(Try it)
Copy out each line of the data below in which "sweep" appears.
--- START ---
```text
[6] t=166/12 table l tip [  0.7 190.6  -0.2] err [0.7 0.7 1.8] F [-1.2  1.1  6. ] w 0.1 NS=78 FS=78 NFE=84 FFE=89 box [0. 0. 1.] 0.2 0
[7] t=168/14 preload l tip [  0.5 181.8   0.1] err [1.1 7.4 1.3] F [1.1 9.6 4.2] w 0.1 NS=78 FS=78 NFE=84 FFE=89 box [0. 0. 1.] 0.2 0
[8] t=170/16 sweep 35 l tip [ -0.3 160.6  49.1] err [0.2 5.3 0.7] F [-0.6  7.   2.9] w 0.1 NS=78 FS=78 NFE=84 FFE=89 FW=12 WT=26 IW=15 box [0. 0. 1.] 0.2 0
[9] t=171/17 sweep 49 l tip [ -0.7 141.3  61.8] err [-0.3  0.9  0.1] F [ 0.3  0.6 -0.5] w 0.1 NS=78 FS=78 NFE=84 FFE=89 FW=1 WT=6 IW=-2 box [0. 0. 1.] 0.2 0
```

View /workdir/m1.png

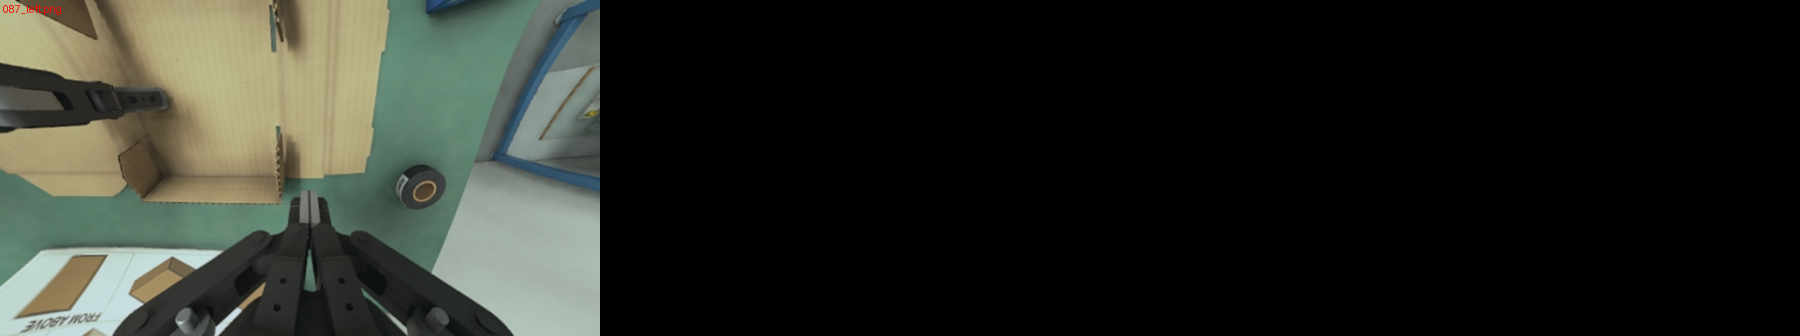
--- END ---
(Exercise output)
[8] t=170/16 sweep 35 l tip [ -0.3 160.6  49.1] err [0.2 5.3 0.7] F [-0.6  7.   2.9] w 0.1 NS=78 FS=78 NFE=84 FFE=89 FW=12 WT=26 IW=15 box [0. 0. 1.] 0.2 0
[9] t=171/17 sweep 49 l tip [ -0.7 141.3  61.8] err [-0.3  0.9  0.1] F [ 0.3  0.6 -0.5] w 0.1 NS=78 FS=78 NFE=84 FFE=89 FW=1 WT=6 IW=-2 box [0. 0. 1.] 0.2 0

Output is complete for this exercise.